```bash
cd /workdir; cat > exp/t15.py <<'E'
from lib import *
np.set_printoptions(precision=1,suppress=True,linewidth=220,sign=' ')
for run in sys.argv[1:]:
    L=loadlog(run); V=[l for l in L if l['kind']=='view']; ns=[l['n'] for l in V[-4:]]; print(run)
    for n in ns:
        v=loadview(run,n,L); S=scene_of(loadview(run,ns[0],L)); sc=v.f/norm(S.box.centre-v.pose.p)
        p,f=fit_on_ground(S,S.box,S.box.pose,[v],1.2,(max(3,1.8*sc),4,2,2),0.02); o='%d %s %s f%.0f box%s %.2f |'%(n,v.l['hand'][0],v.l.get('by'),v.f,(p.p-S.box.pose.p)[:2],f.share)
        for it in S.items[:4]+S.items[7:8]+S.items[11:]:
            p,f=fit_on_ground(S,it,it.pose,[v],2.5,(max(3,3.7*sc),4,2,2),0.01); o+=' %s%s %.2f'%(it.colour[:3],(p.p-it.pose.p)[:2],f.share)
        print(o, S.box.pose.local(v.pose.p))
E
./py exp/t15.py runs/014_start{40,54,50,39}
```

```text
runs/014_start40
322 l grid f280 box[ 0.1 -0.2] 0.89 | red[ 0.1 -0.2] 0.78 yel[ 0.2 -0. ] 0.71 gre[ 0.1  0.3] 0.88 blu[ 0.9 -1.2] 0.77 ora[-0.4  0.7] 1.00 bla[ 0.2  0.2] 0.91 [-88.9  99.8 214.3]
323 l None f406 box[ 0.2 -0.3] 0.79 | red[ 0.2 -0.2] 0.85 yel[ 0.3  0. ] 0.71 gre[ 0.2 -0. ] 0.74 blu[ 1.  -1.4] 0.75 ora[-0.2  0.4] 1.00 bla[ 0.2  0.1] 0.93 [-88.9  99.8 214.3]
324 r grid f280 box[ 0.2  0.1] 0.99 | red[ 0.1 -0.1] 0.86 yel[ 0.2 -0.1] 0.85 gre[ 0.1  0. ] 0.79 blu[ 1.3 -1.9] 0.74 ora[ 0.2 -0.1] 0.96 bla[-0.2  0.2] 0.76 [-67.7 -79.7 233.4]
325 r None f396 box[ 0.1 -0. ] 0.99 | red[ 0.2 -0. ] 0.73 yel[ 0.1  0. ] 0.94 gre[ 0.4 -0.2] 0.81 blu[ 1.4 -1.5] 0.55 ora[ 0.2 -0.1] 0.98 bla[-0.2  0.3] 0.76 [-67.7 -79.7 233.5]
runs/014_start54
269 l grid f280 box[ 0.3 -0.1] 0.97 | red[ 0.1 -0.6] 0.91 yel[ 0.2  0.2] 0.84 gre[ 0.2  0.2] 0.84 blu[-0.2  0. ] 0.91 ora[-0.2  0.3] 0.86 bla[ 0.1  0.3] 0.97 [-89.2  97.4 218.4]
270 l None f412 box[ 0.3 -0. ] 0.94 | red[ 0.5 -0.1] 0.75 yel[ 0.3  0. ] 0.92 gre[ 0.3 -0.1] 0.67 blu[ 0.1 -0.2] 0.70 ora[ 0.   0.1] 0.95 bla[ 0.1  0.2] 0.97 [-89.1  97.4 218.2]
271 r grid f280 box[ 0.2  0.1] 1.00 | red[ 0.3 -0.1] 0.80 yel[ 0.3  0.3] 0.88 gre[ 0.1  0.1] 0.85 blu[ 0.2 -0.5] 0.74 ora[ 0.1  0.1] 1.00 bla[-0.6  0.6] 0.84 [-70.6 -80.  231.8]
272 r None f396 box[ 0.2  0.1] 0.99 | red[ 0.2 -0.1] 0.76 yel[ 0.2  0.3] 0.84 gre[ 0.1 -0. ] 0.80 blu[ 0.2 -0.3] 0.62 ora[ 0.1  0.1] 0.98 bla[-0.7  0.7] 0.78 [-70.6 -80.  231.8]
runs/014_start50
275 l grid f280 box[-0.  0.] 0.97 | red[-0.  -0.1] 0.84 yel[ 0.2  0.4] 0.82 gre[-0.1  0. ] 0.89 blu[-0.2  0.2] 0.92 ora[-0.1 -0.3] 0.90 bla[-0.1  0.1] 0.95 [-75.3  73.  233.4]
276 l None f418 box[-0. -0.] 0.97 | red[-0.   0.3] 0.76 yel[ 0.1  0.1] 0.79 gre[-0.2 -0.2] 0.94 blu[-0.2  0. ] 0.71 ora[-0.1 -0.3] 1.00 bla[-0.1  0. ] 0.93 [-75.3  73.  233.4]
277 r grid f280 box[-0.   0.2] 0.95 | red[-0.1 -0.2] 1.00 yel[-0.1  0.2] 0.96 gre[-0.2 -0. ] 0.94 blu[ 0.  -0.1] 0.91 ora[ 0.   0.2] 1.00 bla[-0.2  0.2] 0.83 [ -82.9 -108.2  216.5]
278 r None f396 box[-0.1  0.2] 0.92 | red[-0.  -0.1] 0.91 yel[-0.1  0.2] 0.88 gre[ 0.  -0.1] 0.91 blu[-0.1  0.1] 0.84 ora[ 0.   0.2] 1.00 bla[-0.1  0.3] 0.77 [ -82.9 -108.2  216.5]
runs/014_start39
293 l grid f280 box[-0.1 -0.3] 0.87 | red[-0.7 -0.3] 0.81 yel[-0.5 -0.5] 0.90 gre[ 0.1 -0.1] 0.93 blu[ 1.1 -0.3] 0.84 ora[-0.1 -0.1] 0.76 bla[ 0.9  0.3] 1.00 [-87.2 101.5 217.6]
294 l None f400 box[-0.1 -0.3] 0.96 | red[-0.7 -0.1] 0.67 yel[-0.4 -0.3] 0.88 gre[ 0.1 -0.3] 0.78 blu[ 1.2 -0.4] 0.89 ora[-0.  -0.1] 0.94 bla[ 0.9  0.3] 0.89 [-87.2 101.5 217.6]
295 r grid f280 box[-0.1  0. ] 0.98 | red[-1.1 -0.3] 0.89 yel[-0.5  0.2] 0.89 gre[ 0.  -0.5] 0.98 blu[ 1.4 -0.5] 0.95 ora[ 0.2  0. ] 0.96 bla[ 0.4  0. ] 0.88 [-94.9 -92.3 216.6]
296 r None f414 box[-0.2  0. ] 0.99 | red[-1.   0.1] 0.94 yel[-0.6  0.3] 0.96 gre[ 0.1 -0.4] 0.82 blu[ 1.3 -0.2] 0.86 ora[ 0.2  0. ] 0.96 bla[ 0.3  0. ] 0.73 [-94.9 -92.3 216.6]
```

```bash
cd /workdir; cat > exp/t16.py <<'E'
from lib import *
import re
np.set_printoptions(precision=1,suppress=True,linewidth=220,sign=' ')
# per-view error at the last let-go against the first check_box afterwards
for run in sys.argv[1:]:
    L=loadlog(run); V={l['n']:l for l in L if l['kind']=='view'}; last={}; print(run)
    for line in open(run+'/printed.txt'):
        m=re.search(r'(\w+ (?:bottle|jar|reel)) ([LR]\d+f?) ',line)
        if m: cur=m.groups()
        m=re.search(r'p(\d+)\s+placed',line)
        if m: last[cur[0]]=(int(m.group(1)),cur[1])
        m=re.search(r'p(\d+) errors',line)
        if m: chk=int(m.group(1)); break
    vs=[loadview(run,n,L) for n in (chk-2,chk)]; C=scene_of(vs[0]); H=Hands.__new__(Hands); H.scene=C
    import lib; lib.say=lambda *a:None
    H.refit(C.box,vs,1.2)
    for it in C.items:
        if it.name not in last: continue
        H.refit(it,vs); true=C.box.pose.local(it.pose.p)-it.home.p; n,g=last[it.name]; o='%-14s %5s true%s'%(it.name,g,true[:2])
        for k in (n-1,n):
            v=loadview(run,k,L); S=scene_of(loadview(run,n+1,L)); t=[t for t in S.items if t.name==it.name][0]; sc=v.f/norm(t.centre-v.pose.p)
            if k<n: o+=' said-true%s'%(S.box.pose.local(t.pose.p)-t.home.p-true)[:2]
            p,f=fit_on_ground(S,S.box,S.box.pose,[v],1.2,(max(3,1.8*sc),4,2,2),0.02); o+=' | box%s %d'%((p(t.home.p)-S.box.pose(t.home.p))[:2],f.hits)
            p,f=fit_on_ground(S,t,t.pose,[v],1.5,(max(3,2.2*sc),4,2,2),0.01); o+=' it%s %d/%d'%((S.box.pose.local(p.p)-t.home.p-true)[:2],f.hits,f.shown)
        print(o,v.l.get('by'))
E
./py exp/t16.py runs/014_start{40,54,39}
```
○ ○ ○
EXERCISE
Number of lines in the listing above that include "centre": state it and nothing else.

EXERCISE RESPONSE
2